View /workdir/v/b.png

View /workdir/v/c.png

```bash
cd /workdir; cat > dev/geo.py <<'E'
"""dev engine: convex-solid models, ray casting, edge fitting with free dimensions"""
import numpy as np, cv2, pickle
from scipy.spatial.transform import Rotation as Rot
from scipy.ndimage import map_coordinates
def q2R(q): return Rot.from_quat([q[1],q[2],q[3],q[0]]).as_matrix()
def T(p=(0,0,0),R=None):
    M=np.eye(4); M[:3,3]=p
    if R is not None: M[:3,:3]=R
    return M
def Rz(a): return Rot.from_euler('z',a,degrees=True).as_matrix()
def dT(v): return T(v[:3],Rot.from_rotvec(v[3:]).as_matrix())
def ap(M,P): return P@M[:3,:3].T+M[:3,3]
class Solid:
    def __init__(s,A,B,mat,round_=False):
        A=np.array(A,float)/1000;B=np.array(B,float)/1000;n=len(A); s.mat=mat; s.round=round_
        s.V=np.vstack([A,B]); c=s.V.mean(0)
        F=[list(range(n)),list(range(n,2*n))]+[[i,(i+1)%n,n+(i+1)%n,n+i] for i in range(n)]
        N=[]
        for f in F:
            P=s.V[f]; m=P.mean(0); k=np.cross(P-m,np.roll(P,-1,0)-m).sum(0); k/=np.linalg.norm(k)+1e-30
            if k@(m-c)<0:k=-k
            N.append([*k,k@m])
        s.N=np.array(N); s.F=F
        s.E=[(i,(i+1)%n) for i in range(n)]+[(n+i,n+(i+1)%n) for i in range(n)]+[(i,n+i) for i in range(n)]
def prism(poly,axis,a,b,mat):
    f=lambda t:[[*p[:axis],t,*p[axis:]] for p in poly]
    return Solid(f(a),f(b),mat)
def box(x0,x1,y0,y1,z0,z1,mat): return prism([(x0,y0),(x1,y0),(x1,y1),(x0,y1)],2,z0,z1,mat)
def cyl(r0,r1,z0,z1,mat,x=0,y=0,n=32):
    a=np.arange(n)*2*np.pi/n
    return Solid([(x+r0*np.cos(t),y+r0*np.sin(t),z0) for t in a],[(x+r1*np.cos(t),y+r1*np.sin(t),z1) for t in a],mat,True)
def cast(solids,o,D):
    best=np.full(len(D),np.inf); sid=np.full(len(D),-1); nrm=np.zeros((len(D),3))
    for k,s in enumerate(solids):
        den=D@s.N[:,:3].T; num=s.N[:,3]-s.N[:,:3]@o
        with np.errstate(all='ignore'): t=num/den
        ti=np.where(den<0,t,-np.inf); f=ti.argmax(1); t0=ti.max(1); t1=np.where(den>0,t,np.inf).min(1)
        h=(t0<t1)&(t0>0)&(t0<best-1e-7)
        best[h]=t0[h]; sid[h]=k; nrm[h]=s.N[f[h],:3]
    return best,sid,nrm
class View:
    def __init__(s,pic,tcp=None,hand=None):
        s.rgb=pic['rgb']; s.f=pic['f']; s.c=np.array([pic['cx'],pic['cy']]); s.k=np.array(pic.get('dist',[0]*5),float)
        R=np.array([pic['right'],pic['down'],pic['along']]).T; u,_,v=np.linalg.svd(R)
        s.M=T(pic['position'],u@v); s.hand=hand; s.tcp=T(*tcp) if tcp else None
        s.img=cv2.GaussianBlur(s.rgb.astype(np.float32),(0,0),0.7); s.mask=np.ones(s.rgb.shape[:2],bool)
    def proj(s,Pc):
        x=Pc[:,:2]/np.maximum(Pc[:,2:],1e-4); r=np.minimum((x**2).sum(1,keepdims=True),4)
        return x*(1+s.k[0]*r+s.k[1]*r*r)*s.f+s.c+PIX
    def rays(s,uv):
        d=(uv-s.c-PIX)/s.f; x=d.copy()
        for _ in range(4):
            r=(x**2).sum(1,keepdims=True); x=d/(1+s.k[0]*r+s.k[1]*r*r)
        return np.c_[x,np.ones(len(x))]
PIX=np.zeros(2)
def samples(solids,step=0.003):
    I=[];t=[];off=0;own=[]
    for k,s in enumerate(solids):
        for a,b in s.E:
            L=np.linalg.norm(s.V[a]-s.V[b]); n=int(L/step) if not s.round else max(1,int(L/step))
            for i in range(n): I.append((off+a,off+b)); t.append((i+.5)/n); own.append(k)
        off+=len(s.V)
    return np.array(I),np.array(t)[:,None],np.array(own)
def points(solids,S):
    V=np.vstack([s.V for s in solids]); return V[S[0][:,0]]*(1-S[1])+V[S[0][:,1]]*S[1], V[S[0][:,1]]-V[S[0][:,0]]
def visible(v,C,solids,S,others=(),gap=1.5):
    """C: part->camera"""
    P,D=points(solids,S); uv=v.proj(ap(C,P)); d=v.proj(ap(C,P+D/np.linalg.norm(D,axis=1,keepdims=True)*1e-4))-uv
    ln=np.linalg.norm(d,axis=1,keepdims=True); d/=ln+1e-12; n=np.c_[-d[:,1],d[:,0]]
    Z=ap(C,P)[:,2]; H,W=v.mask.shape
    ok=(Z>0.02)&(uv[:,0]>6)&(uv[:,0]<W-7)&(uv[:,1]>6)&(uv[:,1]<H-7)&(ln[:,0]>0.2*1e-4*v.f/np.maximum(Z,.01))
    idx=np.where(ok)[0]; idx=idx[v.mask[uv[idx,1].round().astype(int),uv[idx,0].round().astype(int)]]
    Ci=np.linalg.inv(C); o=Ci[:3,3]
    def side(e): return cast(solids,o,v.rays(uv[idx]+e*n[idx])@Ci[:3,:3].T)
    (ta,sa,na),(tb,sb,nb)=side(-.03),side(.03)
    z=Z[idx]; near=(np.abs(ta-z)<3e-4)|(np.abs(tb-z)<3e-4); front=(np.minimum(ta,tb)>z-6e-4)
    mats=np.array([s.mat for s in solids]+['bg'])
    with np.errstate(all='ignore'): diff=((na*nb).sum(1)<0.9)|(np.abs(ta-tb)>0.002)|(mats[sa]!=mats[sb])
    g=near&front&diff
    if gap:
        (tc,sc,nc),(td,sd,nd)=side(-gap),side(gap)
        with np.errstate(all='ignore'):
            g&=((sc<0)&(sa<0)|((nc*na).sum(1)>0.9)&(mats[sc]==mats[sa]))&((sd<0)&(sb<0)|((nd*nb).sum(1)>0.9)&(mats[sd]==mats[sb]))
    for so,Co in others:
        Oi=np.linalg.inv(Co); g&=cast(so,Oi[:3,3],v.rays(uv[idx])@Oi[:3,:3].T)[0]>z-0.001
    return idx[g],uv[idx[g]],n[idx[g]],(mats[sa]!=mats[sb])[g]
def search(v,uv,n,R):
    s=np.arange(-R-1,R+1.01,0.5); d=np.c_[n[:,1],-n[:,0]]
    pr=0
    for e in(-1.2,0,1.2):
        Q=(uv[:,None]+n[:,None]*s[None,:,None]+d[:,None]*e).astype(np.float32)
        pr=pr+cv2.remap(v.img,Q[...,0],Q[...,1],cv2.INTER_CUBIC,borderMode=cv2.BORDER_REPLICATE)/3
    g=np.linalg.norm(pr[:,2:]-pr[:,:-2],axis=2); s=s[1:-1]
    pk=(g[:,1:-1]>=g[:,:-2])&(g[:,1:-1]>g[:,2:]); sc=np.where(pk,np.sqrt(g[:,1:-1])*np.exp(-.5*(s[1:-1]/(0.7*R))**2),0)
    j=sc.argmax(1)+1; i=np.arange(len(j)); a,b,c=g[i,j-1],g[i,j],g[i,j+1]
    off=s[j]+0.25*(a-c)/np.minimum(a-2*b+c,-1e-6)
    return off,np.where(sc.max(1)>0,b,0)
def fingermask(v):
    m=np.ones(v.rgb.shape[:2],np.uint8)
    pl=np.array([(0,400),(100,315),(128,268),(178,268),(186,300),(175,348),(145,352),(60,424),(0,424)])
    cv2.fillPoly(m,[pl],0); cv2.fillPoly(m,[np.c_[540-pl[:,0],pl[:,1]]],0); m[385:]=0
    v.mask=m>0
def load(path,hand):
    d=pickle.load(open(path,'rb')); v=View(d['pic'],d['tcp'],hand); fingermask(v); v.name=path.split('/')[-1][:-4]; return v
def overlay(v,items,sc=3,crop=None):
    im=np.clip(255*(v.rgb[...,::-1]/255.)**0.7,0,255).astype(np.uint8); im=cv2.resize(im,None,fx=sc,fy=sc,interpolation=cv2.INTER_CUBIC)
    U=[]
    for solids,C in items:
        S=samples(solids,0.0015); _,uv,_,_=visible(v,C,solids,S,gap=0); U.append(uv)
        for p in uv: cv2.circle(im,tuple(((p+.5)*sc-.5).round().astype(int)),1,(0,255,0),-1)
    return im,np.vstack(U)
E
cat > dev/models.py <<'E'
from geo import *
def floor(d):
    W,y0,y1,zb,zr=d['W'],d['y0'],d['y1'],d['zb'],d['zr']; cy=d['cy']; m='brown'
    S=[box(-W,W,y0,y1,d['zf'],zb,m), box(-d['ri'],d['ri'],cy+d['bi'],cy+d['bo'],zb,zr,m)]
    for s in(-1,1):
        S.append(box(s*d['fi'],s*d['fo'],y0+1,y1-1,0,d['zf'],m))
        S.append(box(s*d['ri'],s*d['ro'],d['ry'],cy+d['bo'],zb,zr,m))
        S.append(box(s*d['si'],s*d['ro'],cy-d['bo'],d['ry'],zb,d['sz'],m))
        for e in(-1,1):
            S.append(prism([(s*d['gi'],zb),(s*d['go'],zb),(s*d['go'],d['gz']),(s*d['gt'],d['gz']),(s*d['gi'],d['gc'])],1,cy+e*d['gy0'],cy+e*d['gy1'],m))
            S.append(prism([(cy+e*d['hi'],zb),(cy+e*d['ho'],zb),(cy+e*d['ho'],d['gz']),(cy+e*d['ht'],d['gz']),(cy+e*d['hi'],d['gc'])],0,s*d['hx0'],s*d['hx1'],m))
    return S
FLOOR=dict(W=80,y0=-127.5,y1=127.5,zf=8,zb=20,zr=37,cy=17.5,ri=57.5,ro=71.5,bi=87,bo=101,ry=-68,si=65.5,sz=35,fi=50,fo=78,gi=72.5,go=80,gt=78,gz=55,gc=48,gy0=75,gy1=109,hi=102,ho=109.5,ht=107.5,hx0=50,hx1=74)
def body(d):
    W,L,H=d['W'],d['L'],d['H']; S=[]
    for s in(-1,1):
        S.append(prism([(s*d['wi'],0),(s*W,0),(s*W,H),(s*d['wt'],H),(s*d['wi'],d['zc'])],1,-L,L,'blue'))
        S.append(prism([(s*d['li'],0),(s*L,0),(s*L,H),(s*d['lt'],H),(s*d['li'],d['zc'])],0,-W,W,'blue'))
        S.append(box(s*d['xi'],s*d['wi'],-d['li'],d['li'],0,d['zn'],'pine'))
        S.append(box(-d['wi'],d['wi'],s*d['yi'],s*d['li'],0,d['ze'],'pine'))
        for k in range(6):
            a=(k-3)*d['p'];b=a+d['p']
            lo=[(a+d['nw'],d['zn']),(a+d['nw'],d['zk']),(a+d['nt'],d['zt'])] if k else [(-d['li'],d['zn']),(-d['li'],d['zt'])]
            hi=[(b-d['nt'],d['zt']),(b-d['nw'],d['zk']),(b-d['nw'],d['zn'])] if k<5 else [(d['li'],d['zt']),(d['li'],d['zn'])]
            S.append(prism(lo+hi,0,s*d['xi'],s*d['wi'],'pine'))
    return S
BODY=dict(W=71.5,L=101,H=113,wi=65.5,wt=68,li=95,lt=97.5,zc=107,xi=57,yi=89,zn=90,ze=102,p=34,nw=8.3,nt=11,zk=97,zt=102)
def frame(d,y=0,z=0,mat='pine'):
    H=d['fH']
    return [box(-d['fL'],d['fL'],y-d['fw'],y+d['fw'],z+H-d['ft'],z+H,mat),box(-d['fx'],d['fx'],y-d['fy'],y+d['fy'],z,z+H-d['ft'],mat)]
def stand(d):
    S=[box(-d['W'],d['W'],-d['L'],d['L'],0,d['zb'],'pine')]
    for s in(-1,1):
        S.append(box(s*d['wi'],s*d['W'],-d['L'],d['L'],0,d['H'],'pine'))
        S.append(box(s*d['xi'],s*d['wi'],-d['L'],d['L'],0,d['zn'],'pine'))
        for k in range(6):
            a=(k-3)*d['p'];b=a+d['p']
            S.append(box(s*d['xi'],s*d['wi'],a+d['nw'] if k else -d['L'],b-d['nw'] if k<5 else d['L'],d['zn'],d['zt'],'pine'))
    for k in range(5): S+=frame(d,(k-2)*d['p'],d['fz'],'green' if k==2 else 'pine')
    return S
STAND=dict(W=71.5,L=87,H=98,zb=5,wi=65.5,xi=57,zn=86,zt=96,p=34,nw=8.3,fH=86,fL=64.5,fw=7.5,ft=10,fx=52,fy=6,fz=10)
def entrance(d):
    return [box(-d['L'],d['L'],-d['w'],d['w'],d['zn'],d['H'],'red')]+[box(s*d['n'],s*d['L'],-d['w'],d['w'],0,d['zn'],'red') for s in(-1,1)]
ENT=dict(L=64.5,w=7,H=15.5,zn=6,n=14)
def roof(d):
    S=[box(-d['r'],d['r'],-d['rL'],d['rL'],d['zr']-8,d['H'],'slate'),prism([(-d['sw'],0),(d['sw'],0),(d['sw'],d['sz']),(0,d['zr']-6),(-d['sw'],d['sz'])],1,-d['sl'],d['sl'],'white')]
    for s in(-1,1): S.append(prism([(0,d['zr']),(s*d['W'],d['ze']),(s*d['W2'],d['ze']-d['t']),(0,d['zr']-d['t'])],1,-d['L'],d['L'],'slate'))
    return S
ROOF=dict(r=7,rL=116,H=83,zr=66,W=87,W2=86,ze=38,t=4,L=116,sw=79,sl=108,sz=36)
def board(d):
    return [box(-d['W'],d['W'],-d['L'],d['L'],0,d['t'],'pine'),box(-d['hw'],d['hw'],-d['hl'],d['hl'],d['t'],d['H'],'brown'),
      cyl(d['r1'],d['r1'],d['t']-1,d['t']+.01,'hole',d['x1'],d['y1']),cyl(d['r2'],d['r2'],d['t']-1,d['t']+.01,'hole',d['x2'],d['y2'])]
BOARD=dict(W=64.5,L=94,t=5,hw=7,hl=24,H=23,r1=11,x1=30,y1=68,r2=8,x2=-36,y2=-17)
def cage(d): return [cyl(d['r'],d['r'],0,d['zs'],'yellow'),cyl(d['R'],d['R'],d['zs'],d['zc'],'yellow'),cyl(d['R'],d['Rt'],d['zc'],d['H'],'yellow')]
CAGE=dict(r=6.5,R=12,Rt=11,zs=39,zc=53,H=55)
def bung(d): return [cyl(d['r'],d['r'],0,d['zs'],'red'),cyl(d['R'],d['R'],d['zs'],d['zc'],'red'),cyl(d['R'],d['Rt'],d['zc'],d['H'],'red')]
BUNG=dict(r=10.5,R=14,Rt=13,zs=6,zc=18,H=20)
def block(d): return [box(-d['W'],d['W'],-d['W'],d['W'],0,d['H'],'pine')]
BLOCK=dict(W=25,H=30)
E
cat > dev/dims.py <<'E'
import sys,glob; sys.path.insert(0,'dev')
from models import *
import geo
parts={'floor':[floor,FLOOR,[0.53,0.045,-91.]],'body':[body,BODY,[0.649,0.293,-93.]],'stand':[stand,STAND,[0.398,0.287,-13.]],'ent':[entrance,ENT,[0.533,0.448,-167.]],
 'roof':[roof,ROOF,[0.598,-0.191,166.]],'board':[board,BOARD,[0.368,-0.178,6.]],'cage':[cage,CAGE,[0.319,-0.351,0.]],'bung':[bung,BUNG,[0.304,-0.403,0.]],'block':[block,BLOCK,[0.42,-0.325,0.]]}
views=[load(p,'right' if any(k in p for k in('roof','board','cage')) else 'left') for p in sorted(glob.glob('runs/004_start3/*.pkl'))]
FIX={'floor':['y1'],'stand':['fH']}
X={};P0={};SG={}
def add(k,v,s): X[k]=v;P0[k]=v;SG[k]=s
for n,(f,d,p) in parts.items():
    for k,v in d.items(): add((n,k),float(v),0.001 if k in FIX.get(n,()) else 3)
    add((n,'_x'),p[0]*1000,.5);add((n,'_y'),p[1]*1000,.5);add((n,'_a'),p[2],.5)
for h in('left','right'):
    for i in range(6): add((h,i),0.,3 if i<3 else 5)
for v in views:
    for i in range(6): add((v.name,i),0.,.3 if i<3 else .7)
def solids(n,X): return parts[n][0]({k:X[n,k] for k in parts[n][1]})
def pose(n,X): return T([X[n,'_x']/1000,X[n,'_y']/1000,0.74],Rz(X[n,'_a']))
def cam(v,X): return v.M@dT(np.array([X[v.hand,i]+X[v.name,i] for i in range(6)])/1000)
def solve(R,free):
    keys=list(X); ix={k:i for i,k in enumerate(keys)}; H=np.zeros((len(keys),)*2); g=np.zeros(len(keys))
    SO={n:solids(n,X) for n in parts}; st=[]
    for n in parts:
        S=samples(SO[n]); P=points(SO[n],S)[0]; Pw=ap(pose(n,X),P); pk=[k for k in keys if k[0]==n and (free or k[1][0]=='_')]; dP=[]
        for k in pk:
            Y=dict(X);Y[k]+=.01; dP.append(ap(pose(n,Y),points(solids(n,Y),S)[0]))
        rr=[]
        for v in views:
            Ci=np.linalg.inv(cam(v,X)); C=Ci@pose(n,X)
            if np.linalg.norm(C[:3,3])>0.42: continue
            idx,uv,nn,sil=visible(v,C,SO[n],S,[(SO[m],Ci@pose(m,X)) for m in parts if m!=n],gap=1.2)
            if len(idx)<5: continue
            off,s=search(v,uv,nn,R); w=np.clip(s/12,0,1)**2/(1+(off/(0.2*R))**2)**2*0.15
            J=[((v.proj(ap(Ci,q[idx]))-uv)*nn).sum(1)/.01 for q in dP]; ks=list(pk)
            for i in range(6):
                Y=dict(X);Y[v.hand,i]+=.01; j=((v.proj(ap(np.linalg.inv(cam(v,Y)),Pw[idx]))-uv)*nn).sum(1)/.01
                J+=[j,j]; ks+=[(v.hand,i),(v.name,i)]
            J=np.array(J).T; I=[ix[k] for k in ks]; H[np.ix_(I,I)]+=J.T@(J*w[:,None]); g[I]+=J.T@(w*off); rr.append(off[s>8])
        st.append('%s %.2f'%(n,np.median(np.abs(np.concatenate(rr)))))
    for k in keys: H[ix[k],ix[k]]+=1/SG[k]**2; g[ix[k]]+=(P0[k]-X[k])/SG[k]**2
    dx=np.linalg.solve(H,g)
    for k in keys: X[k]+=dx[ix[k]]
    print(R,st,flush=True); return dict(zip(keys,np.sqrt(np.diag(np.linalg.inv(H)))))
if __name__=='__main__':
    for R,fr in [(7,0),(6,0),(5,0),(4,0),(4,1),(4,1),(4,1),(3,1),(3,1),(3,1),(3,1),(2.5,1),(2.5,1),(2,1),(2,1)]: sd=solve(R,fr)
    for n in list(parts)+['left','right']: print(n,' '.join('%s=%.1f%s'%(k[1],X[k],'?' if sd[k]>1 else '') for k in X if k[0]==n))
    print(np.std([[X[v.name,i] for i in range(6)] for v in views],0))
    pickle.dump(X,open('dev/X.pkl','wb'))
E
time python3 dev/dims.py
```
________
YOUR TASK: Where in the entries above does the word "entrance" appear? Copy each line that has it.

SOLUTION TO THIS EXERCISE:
def entrance(d):
parts={'floor':[floor,FLOOR,[0.53,0.045,-91.]],'body':[body,BODY,[0.649,0.293,-93.]],'stand':[stand,STAND,[0.398,0.287,-13.]],'ent':[entrance,ENT,[0.533,0.448,-167.]],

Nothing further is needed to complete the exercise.